Walwyn’s Castle is a parish situated about five miles south-west of Haverfordwest, and four miles north-north-west of Milford Haven. The parish church is dedicated to St. James, and contains a single war memorial to Edwin Thomas, a Clerk to the Church, who fell during the Great War. Another soldier who fell during the Great War is commemorated on his parent’s grave within the churchyard, and although he is commemorated at Steynton, I have added his details to this page. Also commemorated on a local grave at nearby Robeston West is William Morris, a man who is not commemorated on any memorial locally. The remains of a Norman motte and bailey castle sit next to the churchyard, which was erected within an iron age hillfort, and located in an important position at the head of a valley running into the Cleddau estuary.
The Great War, 1914-1918
William Henry Thomas Davies, Private, 54489, Welsh Regiment. William was the son of Robert Septimus Davies and Emma Davies (nee Phillips), of Dale Road, Steynton. He enlisted there into the army, and was posted to France late in 1916 to join the 15th Battalion, Welsh Regiment, the Carmarthen Pals battalion. The battalion had been in France since December 1915 attached to 114 Brigade, 38th (Welsh) Division, and had taken part in the capture of Mametz Wood in July 1916, before moving via Hebuterne to Boesinghe, north of Ypres. On 31 July 1917 the 15th Welsh took part in the assault on Pilckem Ridge, successfully capturing their objectives. During the following days, the battalion remained in the front line, and played a part in the Battle of Langemarck. After a winter near Armentieres, in April 1918 the Division was moved to positions near Aveluy Wood on the Somme, where it remained until it crossed the River Ancre from 21 August 1918 onwards, and successfully captured Thiepval and Pozieres Ridges over the coming days. The Welshmen then advanced over the old Somme battlefields of 1916, capturing Longueval and Delville Wood, before taking part in the Battle of Morval. After the capture of Morval village, the division advanced towards Sailly-Saillisel. William was killed at Sailly on 4 September 1918, aged 25. He is buried at Sailly-Saillisel British Cemetery, France.

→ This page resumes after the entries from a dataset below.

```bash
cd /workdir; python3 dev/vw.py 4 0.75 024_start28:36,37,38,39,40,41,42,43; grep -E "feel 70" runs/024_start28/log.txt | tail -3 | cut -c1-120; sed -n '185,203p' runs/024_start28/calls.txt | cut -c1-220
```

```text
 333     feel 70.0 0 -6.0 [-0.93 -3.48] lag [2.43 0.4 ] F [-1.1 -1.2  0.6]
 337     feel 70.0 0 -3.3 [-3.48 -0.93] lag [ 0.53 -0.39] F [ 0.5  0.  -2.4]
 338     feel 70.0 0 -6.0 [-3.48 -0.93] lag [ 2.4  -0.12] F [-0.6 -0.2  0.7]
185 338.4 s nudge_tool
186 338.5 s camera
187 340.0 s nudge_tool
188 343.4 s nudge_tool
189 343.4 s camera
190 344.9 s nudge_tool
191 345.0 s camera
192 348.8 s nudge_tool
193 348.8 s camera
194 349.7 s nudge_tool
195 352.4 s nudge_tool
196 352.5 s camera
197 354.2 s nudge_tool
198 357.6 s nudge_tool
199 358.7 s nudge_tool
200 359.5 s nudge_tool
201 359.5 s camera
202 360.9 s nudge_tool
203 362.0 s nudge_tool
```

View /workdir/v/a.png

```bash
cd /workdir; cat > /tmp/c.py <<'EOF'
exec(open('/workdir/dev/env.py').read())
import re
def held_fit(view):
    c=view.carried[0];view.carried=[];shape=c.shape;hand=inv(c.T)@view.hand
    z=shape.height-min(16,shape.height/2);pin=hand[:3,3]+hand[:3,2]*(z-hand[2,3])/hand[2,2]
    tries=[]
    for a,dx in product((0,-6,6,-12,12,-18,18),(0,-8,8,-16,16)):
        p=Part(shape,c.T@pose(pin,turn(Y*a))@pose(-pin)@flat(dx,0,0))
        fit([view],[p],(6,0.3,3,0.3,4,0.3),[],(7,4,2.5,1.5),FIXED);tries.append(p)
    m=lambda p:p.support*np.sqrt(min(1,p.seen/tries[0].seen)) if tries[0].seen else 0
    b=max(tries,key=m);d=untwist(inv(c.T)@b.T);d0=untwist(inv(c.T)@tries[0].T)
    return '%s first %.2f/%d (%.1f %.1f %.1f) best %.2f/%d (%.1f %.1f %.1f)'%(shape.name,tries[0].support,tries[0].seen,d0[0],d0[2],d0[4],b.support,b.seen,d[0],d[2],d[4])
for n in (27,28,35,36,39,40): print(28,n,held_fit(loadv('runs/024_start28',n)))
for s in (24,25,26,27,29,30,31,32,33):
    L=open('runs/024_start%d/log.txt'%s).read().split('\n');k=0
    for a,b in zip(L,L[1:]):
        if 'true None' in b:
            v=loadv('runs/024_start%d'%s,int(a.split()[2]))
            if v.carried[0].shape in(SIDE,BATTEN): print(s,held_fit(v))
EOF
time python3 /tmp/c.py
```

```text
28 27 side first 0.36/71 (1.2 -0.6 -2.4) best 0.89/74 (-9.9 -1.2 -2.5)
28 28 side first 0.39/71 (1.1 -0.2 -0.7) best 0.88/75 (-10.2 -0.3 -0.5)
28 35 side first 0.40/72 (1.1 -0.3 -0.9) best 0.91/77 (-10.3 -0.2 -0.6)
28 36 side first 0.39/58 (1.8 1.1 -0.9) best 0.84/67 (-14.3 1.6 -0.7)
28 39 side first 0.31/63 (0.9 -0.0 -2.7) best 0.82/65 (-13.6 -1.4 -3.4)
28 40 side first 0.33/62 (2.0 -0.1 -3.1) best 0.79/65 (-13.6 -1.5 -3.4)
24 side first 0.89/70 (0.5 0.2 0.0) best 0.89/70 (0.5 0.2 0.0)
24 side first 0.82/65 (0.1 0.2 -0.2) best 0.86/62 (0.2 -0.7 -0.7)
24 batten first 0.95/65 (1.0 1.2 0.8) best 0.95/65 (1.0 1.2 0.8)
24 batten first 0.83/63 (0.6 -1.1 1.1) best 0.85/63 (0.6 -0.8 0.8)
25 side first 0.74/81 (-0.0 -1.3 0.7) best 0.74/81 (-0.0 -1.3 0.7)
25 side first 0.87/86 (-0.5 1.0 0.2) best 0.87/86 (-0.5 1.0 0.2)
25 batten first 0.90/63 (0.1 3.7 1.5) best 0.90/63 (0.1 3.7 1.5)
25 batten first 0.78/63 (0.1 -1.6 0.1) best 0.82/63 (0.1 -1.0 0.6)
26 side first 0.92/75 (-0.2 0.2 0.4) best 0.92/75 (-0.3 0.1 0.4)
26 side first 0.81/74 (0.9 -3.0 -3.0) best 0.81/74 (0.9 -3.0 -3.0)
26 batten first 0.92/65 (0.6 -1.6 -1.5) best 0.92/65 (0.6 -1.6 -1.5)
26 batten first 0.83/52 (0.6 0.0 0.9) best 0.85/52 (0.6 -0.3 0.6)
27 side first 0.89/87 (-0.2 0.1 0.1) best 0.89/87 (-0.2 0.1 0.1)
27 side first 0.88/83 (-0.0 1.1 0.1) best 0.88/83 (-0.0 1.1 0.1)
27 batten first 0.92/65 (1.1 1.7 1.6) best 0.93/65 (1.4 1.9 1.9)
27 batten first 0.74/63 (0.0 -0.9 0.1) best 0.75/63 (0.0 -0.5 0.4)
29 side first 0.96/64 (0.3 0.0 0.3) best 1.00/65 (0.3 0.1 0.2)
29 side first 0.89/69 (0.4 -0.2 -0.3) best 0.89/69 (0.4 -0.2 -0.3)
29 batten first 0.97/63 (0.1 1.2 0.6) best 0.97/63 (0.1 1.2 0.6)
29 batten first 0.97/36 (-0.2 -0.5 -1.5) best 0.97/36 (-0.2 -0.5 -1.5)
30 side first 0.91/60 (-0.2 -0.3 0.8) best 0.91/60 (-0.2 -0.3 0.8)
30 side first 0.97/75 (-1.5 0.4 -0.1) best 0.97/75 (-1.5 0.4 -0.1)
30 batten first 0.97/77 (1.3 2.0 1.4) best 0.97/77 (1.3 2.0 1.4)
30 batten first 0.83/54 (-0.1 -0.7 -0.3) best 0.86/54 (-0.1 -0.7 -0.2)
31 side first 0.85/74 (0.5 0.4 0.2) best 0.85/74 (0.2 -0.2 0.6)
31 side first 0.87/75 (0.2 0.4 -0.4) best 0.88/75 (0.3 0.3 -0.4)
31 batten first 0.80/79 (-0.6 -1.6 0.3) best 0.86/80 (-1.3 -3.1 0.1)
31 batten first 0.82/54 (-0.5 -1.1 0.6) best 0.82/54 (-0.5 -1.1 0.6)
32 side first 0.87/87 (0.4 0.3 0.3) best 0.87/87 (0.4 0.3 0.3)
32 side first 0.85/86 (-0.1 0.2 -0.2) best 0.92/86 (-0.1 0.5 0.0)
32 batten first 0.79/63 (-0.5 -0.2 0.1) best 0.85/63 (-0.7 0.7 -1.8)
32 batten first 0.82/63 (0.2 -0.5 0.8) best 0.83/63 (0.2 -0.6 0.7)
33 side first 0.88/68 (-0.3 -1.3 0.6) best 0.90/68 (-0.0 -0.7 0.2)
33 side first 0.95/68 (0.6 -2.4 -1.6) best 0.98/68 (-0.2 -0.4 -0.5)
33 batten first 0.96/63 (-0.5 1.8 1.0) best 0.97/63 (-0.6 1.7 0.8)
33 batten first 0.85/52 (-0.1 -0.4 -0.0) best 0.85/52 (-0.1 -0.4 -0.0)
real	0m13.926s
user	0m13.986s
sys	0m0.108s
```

William Morris, Private, 14740, Welsh Regiment. William was born in 1897, the son of David and Ellen Morris, of East Lodge, St. Ishmaels. He enlisted at Milford into the 9th Battalion, Welsh Regiment, which was attached to 58 Brigade, 19th (Western) Division. The Division crossed to France during July 1915, and moved to positions around Givenchy, near Loos. William was wounded soon after, and died of his wounds on 23 August 1915. He was 19 years old, and is buried at Merville Communal Cemetery, France. William is commemorated on his parent’s grave at Robeston West.
Edwin Thomas, Private, 15904, Welsh Regiment. Edwin was the son of James and Ellin Thomas, of Woods End, Robeston West. He enlisted at Haverfordwest into the Welsh Regiment, and was posted to France in December 1915 with the 10th Battalion, Welsh Regiment, which was attached to 114 Brigade, 38th (Welsh) Division. The division moved to positions in the Fleurbaix sector for trench initialisation and training, and on 10 January 1916 moved into the front line at Riez Bailleul. Edwin was a signaller, and was positioned in an isolated post on 12 January when the battalion made an experimental demonstration of raising dummies above the trenches to test the Germans opposite. The Germans retaliated by shelling the Welshmen’s positions, killing Edwin and two other signallers, when their post suffered a direct hit that day. Edwin was 21 years old, and is buried at Pont-Du-Hem Military Cemetery, La Gorgue, France.